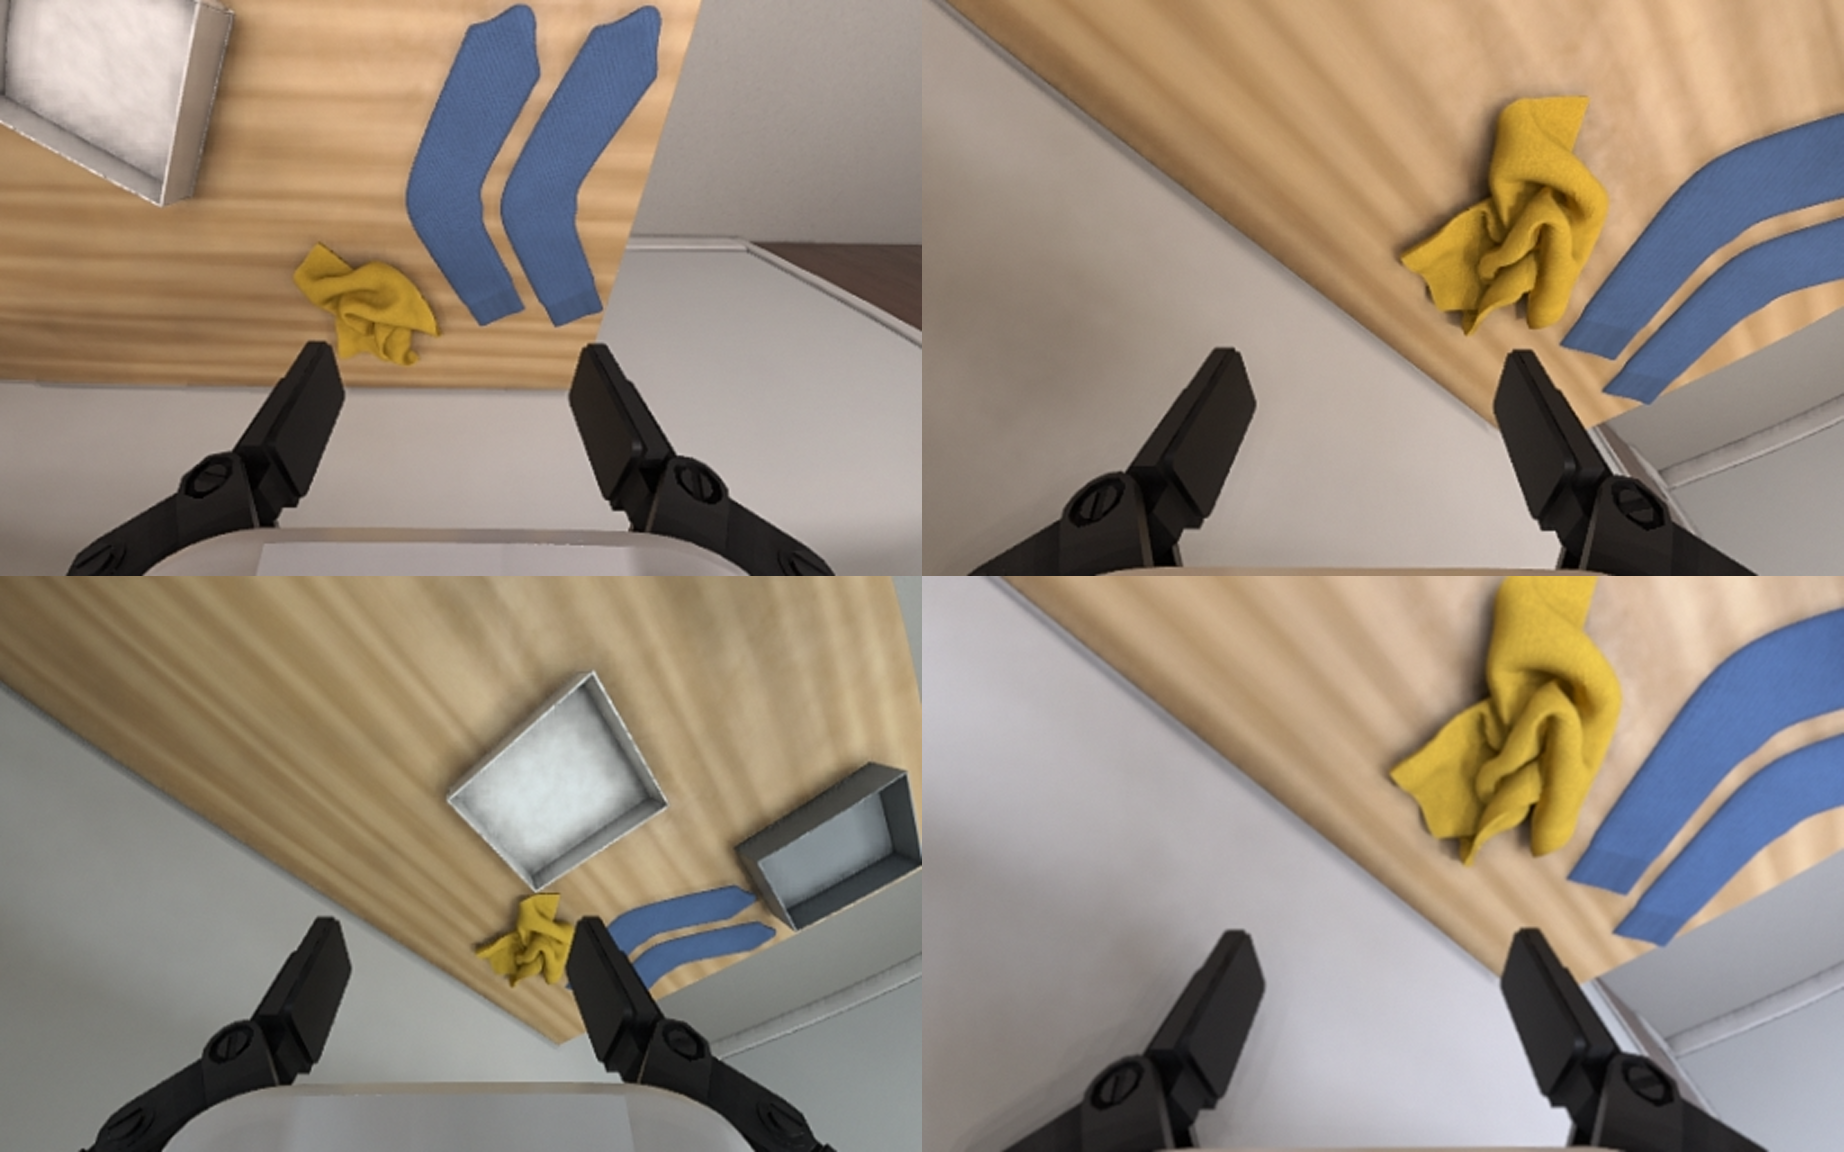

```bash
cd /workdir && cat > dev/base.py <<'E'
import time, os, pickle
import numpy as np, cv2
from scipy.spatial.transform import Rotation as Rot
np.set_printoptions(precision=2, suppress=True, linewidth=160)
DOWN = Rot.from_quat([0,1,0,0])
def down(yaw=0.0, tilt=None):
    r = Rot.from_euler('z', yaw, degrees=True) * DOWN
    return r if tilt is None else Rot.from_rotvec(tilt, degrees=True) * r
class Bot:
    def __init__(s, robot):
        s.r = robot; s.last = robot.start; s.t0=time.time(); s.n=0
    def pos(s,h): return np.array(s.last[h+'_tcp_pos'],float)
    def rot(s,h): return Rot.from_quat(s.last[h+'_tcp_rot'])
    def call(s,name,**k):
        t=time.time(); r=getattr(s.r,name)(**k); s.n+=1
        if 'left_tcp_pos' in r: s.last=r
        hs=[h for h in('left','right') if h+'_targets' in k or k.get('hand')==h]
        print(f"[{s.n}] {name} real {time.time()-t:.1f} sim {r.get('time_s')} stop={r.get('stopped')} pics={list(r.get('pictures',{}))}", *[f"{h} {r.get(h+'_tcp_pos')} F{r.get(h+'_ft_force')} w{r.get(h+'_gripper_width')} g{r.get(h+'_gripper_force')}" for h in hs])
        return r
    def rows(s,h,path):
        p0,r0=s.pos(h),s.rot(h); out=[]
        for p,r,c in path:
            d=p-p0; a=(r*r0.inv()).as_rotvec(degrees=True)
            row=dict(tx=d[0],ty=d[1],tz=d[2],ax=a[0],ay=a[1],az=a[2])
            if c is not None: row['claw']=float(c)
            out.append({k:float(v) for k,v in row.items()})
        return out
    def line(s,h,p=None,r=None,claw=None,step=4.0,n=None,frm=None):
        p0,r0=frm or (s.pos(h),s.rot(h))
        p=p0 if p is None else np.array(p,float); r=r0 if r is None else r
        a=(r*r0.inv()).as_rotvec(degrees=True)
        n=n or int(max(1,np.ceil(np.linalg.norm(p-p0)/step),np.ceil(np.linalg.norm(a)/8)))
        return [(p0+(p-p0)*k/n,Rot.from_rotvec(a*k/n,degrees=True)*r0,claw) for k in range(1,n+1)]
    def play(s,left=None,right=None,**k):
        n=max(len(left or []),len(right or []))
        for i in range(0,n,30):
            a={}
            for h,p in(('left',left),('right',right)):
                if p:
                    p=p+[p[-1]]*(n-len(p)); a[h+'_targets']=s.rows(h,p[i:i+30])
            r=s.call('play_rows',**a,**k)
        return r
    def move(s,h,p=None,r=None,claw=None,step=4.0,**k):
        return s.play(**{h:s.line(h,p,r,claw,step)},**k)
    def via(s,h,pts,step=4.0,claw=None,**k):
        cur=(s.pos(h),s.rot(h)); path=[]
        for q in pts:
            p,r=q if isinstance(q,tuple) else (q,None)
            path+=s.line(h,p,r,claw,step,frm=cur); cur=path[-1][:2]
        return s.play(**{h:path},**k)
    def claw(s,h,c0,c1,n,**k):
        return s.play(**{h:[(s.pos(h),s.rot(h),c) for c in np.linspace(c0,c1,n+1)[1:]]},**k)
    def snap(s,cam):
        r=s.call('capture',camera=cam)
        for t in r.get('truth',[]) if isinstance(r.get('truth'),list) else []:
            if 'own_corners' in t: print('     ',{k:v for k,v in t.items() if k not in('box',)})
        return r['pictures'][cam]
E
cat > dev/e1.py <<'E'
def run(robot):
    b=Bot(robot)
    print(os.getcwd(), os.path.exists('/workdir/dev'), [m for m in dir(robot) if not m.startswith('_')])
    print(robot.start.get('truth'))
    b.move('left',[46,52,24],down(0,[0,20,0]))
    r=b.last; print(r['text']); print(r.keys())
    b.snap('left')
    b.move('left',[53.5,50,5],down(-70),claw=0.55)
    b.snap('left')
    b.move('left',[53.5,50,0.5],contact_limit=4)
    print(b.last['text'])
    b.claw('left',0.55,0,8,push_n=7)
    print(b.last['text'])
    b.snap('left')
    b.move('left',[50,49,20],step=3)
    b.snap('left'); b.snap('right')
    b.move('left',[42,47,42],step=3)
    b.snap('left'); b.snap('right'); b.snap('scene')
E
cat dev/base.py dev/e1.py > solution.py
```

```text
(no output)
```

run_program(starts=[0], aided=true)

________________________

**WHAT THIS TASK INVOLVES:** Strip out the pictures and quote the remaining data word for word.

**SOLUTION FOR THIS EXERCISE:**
```bash
cd /workdir && cat > dev/base.py <<'E'
import time, os, pickle
import numpy as np, cv2
from scipy.spatial.transform import Rotation as Rot
np.set_printoptions(precision=2, suppress=True, linewidth=160)
DOWN = Rot.from_quat([0,1,0,0])
def down(yaw=0.0, tilt=None):
    r = Rot.from_euler('z', yaw, degrees=True) * DOWN
    return r if tilt is None else Rot.from_rotvec(tilt, degrees=True) * r
class Bot:
    def __init__(s, robot):
        s.r = robot; s.last = robot.start; s.t0=time.time(); s.n=0
    def pos(s,h): return np.array(s.last[h+'_tcp_pos'],float)
    def rot(s,h): return Rot.from_quat(s.last[h+'_tcp_rot'])
    def call(s,name,**k):
        t=time.time(); r=getattr(s.r,name)(**k); s.n+=1
        if 'left_tcp_pos' in r: s.last=r
        hs=[h for h in('left','right') if h+'_targets' in k or k.get('hand')==h]
        print(f"[{s.n}] {name} real {time.time()-t:.1f} sim {r.get('time_s')} stop={r.get('stopped')} pics={list(r.get('pictures',{}))}", *[f"{h} {r.get(h+'_tcp_pos')} F{r.get(h+'_ft_force')} w{r.get(h+'_gripper_width')} g{r.get(h+'_gripper_force')}" for h in hs])
        return r
    def rows(s,h,path):
        p0,r0=s.pos(h),s.rot(h); out=[]
        for p,r,c in path:
            d=p-p0; a=(r*r0.inv()).as_rotvec(degrees=True)
            row=dict(tx=d[0],ty=d[1],tz=d[2],ax=a[0],ay=a[1],az=a[2])
            if c is not None: row['claw']=float(c)
            out.append({k:float(v) for k,v in row.items()})
        return out
    def line(s,h,p=None,r=None,claw=None,step=4.0,n=None,frm=None):
        p0,r0=frm or (s.pos(h),s.rot(h))
        p=p0 if p is None else np.array(p,float); r=r0 if r is None else r
        a=(r*r0.inv()).as_rotvec(degrees=True)
        n=n or int(max(1,np.ceil(np.linalg.norm(p-p0)/step),np.ceil(np.linalg.norm(a)/8)))
        return [(p0+(p-p0)*k/n,Rot.from_rotvec(a*k/n,degrees=True)*r0,claw) for k in range(1,n+1)]
    def play(s,left=None,right=None,**k):
        n=max(len(left or []),len(right or []))
        for i in range(0,n,30):
            a={}
            for h,p in(('left',left),('right',right)):
                if p:
                    p=p+[p[-1]]*(n-len(p)); a[h+'_targets']=s.rows(h,p[i:i+30])
            r=s.call('play_rows',**a,**k)
        return r
    def move(s,h,p=None,r=None,claw=None,step=4.0,**k):
        return s.play(**{h:s.line(h,p,r,claw,step)},**k)
    def via(s,h,pts,step=4.0,claw=None,**k):
        cur=(s.pos(h),s.rot(h)); path=[]
        for q in pts:
            p,r=q if isinstance(q,tuple) else (q,None)
            path+=s.line(h,p,r,claw,step,frm=cur); cur=path[-1][:2]
        return s.play(**{h:path},**k)
    def claw(s,h,c0,c1,n,**k):
        return s.play(**{h:[(s.pos(h),s.rot(h),c) for c in np.linspace(c0,c1,n+1)[1:]]},**k)
    def snap(s,cam):
        r=s.call('capture',camera=cam)
        for t in r.get('truth',[]) if isinstance(r.get('truth'),list) else []:
            if 'own_corners' in t: print('     ',{k:v for k,v in t.items() if k not in('box',)})
        return r['pictures'][cam]
E
cat > dev/e1.py <<'E'
def run(robot):
    b=Bot(robot)
    print(os.getcwd(), os.path.exists('/workdir/dev'), [m for m in dir(robot) if not m.startswith('_')])
    print(robot.start.get('truth'))
    b.move('left',[46,52,24],down(0,[0,20,0]))
    r=b.last; print(r['text']); print(r.keys())
    b.snap('left')
    b.move('left',[53.5,50,5],down(-70),claw=0.55)
    b.snap('left')
    b.move('left',[53.5,50,0.5],contact_limit=4)
    print(b.last['text'])
    b.claw('left',0.55,0,8,push_n=7)
    print(b.last['text'])
    b.snap('left')
    b.move('left',[50,49,20],step=3)
    b.snap('left'); b.snap('right')
    b.move('left',[42,47,42],step=3)
    b.snap('left'); b.snap('right'); b.snap('scene')
E
cat dev/base.py dev/e1.py > solution.py
```

```text
(no output)
```

run_program(starts=[0], aided=true)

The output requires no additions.